Harian Surya mengutip Walikota, yang kemudian membeber fakta-fakta seputar alasan atau latar belakang harus dilakukan penutupan lokalisasi Dolly dan Jarak. Diantara fakta disebutkan, Dolly dan Jarak, selain sebagai lokalisasi prostitusi, juga sebagai tempat perdagangan manusia yang selama ini berjalan secara bebas.
Fakta berikutnya; di dua lokalisasi tersebut banyak anak yang dirampas haknya untuk memperoleh pendidikan yang layak. Berdasar data; Umumnya pendidikan anak-anak lokalisasi; tertinggi hanya mencapai jenjang pendidikan SMA. Bahkan sebagian besar menempuh pendidikan hanya sampai SMP. Karena mereeka menilai, tingginya pendidikan tidak ada gunanya, jika bagi anak yang perempuan pada akhirnya bekerja sebagai Pekerja Seks Komersial (PSK) dan bagi anak-anak lelaki, pada yang umumnya kemudian menjadi tenaga kerja di wisma-wisma.
Suara Islam Online berhasil menghimpun keterangan; baik anak lelaki maupun perempuan di dua lokalisasi, sebagain besar adalah anak dari PSK—buah hubungan dengan lelaki yang dilayani. Bahkan tidak sedikit dari anak-anak tersebut, sudah tidak jelas lagi orang tua (Ibu)- nya, karena sudah tidak jelas posisinya setelah meninggalkan lokalisasi. Para mucikari, atau siapapun yang kemudian menjadi orang tua asuh dari anak-anak dengan kategori demikian—-tidak terlalu memikirkan pentingnya pendidikan, bahkan yang terpikir; hanya bagaimana secepatnya dapat meng-eksploitasi anak-anak tersebut, untuk meraup keuntungan dengan sangat tidak manusiawi.
Dihadang dan Intimidasi
Sedang bentuk perdagangan bebas manusia sebagai disinggung Walikota, berhasil diperoleh keterangan diantaranya berbentuk mucikari layaknya “membeli” kepada pihak tertentu yang menghantarkan seseorang perempuan belia untuk dijadikan PSK. Perempuan demikian ini, tidak sedikit sebenarnya sebagai korban penipuan, dari pelosok desa, tergiur janji untuk diberikan pekerjaan di kota.

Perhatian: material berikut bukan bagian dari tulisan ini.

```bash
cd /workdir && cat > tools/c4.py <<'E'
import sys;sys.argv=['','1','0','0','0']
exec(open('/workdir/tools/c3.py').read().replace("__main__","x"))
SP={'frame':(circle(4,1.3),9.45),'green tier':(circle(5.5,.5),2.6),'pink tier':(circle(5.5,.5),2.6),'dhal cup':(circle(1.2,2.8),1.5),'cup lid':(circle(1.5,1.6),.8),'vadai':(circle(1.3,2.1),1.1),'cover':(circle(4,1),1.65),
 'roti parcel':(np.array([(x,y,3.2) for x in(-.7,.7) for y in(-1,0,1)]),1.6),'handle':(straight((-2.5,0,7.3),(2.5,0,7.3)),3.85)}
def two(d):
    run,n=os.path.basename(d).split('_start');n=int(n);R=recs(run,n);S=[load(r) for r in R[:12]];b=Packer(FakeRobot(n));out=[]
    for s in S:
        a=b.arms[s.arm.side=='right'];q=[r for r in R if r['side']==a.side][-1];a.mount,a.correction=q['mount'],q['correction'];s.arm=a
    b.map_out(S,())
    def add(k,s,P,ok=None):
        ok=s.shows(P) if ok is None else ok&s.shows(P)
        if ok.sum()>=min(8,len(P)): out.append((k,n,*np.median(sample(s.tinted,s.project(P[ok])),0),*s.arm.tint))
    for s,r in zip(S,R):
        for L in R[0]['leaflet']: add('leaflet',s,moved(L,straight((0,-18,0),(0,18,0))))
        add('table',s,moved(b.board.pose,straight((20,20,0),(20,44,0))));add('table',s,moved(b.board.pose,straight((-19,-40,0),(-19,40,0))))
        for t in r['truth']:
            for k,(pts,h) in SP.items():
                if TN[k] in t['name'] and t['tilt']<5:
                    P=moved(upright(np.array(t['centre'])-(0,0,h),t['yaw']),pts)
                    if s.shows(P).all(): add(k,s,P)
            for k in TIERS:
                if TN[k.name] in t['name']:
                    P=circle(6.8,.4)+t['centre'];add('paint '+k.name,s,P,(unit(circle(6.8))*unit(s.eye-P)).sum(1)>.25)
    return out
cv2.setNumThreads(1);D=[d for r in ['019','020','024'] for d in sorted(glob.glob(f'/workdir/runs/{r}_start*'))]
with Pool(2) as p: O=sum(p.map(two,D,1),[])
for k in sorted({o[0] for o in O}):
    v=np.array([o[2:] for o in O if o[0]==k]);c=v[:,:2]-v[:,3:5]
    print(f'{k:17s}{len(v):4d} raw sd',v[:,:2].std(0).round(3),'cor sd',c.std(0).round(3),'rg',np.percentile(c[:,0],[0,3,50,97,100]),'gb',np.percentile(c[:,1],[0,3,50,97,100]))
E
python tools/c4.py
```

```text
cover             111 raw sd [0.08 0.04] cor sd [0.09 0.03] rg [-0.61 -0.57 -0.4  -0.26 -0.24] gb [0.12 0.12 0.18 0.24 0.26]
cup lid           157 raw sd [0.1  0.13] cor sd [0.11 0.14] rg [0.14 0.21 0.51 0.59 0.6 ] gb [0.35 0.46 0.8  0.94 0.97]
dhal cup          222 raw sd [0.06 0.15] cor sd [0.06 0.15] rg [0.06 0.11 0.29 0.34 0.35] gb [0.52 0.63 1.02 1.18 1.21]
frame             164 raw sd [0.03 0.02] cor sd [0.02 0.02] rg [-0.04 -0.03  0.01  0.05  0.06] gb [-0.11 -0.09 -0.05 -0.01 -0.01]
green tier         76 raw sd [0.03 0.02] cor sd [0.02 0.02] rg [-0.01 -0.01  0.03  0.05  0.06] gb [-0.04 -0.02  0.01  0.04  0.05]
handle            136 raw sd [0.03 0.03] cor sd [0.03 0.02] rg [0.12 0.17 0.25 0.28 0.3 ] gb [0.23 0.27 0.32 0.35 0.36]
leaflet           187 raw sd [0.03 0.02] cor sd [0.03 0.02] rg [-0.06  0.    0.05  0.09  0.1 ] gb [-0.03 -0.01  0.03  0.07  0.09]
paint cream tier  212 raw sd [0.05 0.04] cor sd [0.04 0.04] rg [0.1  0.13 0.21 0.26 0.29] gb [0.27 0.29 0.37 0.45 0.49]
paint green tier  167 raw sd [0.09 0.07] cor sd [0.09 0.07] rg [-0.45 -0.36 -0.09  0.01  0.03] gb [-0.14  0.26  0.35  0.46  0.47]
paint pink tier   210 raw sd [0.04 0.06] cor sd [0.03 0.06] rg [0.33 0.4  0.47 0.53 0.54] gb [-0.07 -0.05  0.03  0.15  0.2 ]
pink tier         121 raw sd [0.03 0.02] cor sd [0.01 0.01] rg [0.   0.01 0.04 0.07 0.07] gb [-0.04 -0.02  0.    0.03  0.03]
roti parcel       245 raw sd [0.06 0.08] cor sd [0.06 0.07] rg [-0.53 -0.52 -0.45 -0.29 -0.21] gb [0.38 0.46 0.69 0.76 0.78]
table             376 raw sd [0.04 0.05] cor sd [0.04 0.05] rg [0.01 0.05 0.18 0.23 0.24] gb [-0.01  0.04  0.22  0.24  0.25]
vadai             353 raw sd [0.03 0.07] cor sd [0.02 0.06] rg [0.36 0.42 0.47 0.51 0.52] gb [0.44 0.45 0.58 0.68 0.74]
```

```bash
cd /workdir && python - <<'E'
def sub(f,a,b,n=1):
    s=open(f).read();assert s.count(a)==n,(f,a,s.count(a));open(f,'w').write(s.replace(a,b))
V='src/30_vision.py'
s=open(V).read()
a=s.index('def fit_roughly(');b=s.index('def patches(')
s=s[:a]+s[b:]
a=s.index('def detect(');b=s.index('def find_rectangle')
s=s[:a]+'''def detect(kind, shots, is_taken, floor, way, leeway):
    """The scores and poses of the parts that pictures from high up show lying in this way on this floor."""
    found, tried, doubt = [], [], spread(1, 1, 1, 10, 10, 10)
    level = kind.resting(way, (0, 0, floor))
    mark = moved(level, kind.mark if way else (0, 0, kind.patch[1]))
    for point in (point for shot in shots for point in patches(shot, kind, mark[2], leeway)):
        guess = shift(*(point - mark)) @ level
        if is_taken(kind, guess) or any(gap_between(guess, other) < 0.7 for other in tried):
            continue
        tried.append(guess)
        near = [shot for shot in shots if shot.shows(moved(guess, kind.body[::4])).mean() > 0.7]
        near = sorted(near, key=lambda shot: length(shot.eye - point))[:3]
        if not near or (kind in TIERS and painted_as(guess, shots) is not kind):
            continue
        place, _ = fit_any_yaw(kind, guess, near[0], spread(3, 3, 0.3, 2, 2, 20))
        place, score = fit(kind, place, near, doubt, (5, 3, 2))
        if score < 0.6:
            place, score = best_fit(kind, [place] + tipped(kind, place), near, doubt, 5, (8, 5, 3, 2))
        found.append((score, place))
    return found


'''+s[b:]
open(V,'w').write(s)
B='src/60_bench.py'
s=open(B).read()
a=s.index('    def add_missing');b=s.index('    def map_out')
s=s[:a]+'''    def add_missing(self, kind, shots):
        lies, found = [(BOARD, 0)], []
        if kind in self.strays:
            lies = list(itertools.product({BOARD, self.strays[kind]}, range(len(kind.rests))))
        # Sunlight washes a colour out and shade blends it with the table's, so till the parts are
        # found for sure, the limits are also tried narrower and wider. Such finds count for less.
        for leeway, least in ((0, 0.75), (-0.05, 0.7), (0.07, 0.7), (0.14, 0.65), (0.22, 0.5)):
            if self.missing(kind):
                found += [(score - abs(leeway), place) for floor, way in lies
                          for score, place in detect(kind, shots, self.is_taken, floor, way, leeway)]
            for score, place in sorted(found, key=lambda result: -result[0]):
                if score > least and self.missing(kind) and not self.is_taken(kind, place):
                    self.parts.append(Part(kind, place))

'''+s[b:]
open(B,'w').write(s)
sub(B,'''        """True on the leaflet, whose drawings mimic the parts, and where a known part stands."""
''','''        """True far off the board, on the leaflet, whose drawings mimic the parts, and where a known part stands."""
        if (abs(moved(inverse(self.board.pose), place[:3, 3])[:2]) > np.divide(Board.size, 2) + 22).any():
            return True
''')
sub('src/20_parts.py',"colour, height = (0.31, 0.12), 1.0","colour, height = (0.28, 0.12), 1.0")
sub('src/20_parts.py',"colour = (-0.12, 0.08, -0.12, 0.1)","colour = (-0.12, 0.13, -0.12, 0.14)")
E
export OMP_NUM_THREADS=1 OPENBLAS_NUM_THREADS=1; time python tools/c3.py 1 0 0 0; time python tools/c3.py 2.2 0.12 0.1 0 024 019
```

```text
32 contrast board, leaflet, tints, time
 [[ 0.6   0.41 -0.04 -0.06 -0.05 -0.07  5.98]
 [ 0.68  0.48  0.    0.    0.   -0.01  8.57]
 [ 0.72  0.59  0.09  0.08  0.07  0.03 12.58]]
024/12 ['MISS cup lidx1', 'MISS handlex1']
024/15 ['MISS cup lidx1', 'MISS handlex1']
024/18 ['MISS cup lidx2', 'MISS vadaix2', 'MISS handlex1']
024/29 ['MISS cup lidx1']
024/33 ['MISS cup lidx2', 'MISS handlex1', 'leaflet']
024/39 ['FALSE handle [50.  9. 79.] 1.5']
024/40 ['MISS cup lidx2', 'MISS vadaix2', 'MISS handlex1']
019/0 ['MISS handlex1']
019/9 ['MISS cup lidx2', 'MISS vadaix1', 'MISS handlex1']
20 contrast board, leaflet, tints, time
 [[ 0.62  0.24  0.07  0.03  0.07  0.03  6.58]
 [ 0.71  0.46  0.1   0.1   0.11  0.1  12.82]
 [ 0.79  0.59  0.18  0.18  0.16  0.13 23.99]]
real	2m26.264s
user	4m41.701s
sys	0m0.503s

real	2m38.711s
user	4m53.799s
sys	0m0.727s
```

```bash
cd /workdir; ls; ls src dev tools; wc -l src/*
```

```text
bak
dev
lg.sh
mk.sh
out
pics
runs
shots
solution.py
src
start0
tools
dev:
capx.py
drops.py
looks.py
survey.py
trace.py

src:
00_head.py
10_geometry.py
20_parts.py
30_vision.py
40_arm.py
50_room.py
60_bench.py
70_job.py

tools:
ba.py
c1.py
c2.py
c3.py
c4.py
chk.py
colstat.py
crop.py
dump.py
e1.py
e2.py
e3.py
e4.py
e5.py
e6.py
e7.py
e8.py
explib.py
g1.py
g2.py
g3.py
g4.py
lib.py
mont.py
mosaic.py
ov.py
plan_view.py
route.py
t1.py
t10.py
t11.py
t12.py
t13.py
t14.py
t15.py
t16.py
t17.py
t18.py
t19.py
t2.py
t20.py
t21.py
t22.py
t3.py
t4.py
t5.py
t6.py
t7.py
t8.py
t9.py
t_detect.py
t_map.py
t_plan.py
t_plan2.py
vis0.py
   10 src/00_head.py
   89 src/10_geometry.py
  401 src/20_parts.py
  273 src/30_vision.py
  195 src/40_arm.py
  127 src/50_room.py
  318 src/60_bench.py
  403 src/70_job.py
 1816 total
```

Bentuk perdagangan yang lain; PSK bekerja layaknya dieksploitir. Tidak diperkenankan menerima langsung “ongkos” dari lelaki yang telah dilayani. Menurut keterangan, PSK rata-rata tertinggi hanya memperoleh bagian 30 persen. Sejumlah 70 persen lainnya, sebagian besar untuk mucikari, yang merinci juga untuk jasa layanan wisma hingga sewa kamar wisma.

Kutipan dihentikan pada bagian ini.